Friday, December 17, 2010

In the End, the New Beginning

She looked at me and said, "I hope you don't expect me to have anything really cool planned, because I don't. I just wanted to spend time with you."

If she only knew how much her just wanting to spend time with me means.

I replied, "I don't care what we do. But I think we should set some ground rules: 1. I don't have to make any decisions. 2. Topics of conversation that are off limits: Hillcrest and Jenna."



And then we were off...
She introduced me to "crack tea" (which I didn't care for).
We did some Christmas shopping.
Spent WAY too much time in T.J. Maxx, but loved every second of it.
Figured out each others' favorite smells.
Laughed a lot.
Talked about normal things; you know, not work.
Sampled liquor that tasted like a cinnamon roll (or a Snickerdoodle, depending on your taste buds)
Did I mention we laughed a lot?
Basically, we spent a few hours learning how to just be friends.

And although I was exhausted, stressed out, and sick, all those things were put on hold for the few hours we spent together and I left her that evening feeling a little bit rejuvenated and pretty excited.


Thursday, December 9, 2010

I heard these words last night: "It's an honor to be your friend."




...talk about a humbling experience.

Saturday, December 4, 2010

Another One Bites the Dust

Another week down...survived.
This past week hit me like a train. My heart was already a bit tender from being at home for the holiday, so the events of the past 7 days didn't meet all the normal guards.

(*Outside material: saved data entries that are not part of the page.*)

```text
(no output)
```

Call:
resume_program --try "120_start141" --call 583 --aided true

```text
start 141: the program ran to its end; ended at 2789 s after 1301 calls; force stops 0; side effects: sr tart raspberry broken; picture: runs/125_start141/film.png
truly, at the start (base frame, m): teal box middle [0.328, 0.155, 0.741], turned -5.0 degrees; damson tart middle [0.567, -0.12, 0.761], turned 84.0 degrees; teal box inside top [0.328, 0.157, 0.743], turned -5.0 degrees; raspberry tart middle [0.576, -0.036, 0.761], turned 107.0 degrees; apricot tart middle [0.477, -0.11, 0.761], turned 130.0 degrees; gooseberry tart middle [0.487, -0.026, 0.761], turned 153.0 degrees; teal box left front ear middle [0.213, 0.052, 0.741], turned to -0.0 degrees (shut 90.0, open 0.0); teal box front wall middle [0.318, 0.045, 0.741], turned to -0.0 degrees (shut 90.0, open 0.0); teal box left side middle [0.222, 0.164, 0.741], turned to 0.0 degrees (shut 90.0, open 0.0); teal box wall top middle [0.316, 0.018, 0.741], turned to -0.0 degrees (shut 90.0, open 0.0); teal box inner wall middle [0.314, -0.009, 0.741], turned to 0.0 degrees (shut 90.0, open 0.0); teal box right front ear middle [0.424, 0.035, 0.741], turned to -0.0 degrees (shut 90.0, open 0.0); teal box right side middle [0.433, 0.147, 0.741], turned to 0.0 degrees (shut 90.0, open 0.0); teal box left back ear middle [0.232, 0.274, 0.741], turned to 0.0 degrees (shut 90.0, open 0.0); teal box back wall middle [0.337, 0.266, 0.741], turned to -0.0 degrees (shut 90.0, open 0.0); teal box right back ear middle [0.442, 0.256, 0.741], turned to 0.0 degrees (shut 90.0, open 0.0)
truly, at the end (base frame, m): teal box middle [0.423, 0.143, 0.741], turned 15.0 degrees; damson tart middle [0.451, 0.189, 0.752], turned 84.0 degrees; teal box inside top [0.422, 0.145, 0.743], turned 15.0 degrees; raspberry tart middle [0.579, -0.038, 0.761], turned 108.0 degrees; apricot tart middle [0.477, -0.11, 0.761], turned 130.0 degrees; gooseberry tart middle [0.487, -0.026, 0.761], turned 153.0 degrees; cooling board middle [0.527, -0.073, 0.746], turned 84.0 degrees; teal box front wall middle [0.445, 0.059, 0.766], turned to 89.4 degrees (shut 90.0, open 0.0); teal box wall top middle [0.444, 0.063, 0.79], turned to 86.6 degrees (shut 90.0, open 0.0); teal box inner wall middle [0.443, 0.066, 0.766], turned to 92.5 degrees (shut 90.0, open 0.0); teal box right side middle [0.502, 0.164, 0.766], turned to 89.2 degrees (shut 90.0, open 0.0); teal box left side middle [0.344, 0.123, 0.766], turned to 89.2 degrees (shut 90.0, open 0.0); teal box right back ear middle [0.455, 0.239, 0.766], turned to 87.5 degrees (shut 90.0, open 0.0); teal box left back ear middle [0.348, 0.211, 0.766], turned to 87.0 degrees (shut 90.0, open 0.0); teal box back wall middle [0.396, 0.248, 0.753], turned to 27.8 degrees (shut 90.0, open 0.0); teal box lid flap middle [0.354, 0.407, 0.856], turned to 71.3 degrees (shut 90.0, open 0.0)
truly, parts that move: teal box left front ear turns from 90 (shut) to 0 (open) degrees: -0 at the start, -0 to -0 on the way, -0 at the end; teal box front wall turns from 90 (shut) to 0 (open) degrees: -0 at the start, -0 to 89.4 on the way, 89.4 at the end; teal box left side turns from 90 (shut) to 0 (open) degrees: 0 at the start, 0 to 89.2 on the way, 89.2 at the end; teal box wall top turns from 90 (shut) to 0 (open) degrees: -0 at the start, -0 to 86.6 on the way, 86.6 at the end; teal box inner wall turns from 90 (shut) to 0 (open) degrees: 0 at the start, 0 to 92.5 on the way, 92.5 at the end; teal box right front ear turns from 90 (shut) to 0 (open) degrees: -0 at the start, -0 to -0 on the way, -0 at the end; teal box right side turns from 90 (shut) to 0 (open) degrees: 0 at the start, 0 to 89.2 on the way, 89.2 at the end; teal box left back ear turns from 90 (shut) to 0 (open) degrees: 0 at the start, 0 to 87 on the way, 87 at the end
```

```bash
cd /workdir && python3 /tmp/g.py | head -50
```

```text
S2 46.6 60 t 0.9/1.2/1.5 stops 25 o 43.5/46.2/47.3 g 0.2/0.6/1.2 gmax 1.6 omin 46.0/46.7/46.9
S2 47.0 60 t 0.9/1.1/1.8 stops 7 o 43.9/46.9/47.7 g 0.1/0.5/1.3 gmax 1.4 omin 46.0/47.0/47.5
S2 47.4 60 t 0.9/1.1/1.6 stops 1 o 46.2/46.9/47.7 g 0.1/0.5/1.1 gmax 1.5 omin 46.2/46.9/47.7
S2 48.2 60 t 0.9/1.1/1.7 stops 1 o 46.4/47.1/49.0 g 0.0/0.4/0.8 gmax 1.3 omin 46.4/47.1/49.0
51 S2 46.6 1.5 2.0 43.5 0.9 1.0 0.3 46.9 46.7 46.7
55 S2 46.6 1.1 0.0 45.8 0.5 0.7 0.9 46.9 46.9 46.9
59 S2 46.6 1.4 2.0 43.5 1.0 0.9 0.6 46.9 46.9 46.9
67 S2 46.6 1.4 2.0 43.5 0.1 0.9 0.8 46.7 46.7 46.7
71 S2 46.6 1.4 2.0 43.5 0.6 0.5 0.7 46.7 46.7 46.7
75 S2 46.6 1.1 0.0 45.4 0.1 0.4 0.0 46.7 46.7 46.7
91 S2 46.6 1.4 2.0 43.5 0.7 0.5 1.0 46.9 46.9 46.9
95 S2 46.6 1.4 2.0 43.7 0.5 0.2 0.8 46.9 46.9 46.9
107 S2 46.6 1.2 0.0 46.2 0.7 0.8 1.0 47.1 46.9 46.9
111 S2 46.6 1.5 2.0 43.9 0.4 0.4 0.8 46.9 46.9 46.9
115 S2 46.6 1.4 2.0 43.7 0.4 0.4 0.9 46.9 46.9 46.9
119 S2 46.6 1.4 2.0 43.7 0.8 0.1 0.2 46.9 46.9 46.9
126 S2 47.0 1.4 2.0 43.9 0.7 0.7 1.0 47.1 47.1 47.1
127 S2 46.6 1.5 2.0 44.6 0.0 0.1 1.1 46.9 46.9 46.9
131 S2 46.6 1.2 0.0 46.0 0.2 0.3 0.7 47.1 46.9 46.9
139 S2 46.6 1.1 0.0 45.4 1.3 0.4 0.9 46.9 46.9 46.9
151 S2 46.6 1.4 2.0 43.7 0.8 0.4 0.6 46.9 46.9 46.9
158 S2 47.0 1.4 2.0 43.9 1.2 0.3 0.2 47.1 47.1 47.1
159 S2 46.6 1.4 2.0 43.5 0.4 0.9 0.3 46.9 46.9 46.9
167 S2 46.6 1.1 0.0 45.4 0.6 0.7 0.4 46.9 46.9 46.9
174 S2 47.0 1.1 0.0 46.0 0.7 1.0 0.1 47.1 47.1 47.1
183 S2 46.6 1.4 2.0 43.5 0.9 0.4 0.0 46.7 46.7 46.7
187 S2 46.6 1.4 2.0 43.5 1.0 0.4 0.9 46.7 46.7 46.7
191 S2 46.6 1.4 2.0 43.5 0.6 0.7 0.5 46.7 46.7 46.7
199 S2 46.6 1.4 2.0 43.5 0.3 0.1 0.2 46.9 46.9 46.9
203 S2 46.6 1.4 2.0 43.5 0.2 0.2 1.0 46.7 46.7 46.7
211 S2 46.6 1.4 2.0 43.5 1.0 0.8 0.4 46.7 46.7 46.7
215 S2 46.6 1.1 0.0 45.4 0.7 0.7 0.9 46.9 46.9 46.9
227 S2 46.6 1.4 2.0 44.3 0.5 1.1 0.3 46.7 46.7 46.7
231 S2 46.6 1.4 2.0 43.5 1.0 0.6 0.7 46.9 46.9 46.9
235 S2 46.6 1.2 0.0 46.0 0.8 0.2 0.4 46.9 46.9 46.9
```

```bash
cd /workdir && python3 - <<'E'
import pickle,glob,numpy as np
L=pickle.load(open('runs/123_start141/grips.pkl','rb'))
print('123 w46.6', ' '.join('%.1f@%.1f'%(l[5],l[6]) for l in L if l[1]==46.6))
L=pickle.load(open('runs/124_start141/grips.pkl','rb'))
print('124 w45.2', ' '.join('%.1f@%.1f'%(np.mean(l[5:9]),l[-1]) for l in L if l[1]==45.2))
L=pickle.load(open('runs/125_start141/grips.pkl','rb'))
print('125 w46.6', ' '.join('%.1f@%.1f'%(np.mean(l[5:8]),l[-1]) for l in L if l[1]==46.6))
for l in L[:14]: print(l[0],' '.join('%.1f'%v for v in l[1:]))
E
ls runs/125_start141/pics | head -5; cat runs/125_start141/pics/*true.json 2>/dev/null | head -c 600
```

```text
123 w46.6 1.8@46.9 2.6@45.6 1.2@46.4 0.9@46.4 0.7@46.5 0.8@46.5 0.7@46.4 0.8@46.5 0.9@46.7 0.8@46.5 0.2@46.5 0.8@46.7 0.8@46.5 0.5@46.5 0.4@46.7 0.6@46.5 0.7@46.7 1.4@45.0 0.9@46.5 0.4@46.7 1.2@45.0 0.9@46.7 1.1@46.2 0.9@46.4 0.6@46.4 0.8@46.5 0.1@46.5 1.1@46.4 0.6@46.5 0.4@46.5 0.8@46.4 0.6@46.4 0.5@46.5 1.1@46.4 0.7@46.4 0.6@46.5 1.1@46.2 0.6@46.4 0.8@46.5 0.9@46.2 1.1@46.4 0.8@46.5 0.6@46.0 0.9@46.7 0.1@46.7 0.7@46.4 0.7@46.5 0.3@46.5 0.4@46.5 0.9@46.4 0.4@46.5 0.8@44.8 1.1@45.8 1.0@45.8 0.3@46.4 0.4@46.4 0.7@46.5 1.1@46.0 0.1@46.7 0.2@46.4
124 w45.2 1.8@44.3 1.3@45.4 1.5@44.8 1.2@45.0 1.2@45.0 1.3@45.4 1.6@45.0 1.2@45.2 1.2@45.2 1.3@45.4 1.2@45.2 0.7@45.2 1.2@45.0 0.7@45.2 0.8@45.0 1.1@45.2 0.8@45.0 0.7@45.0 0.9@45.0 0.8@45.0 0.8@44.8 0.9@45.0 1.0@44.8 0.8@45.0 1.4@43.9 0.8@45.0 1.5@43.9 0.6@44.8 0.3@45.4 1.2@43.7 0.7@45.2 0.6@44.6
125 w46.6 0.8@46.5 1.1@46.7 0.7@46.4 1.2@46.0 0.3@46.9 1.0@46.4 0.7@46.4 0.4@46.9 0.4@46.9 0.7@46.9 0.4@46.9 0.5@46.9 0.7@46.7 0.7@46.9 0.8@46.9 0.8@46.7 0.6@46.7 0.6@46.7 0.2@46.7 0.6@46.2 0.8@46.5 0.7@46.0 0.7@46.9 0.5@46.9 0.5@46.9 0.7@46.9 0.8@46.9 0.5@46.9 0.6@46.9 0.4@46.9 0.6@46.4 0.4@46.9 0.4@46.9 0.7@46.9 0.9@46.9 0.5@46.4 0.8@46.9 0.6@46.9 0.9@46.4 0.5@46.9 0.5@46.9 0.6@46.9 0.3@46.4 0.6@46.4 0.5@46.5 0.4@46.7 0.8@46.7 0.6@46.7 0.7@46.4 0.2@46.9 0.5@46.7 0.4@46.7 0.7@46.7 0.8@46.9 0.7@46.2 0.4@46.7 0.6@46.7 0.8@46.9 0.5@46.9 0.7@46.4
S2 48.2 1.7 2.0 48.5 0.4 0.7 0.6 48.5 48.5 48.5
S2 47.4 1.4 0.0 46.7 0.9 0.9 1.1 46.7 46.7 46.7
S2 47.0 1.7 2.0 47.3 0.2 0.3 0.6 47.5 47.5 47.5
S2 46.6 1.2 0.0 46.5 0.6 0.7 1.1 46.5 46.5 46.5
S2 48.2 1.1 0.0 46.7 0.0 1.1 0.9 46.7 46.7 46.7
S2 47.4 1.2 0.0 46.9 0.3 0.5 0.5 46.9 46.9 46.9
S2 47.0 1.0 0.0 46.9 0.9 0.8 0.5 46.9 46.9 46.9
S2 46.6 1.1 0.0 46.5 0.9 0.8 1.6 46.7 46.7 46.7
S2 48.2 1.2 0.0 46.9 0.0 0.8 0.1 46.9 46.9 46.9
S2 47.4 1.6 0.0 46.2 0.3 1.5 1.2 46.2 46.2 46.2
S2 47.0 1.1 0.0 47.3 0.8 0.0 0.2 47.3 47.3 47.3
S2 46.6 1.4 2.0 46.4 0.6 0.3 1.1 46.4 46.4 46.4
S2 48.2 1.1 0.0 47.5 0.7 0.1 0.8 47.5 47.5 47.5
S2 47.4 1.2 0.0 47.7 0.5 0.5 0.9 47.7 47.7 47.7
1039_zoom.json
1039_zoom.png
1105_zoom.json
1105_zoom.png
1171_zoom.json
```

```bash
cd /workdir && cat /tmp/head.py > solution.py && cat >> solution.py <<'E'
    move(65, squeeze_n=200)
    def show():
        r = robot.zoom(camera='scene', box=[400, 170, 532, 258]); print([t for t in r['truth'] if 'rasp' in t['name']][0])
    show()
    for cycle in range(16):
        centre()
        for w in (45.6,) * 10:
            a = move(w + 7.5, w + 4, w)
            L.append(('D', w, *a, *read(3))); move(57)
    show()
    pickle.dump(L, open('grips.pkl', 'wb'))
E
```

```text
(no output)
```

The week started off great -- visited a friend's church, had a great lunch, and made a new friend...a wonderful Sunday.

Anyone who walked into the Clay County office Monday afternoon found JB, Katie and I sitting on the floor, just talking. Not a lot of work got done, but it was so good.

Tuesday morning was a little overwhelming, but the day was redeemed by the evening's events. Over the past few months I have had several opportunities to tell the Hillcrest story; Tuesday evening I got that opportunity at Birthright. I sat in a living room with about 12 others and shared about Hillcrest for well over an hour. As I was leaving, one of the women pulled me aside and said, "It is very evident you love your organization. I loved listening to you talk about it." You can't even understand how much that meant to me. Seriously.

Wednesday was tough. I had to face a failure and come to terms with its consequences. Talking about it for the first time made it that much more difficult, but thankfully that was a conversation with Jed. She met the frustration and disappointment I had (have) with myself with a much needed embrace and these words, "I'm proud of you." Later that night I heard those same words from Sam. Sometimes it's funny the way God chooses to bless us -- this day He used a difficult situation to bring encouragement from two very important women in my life. And I'm grateful. (Sam and Jed: If you're reading this, thank you. You have no idea how much your words mean to me.)

Thursday my commitment to Hillcrest faltered. I didn't want to be there, like at all. Several residents tested my patience. I didn't feel like a good Case Manager. And I missed Lighting of the Quad because I was at the office until 9pm. I just wanted to be a student, but couldn't.

Friday was just...good. Clay County was good; we got a lot done and are feeling really good about Christmas next week. And I was out of Kansas by 4:30...I almost didn't know what to do with myself leaving the office while it was still light out! Friday night meant dinner at Brett's house, which is always wonderful -- this time was no exception. It was refreshing to be social, as I don't get much of that these days.

This morning Kate and I ventured into KC to start my apartment search; and, overall, it went well. AND...Finetime Family Christmas is tonight; my tacky Christmas sweater has been itching to get out of my closet.





Not a very exciting post. I think it was more for my sake, I've needed to process everything.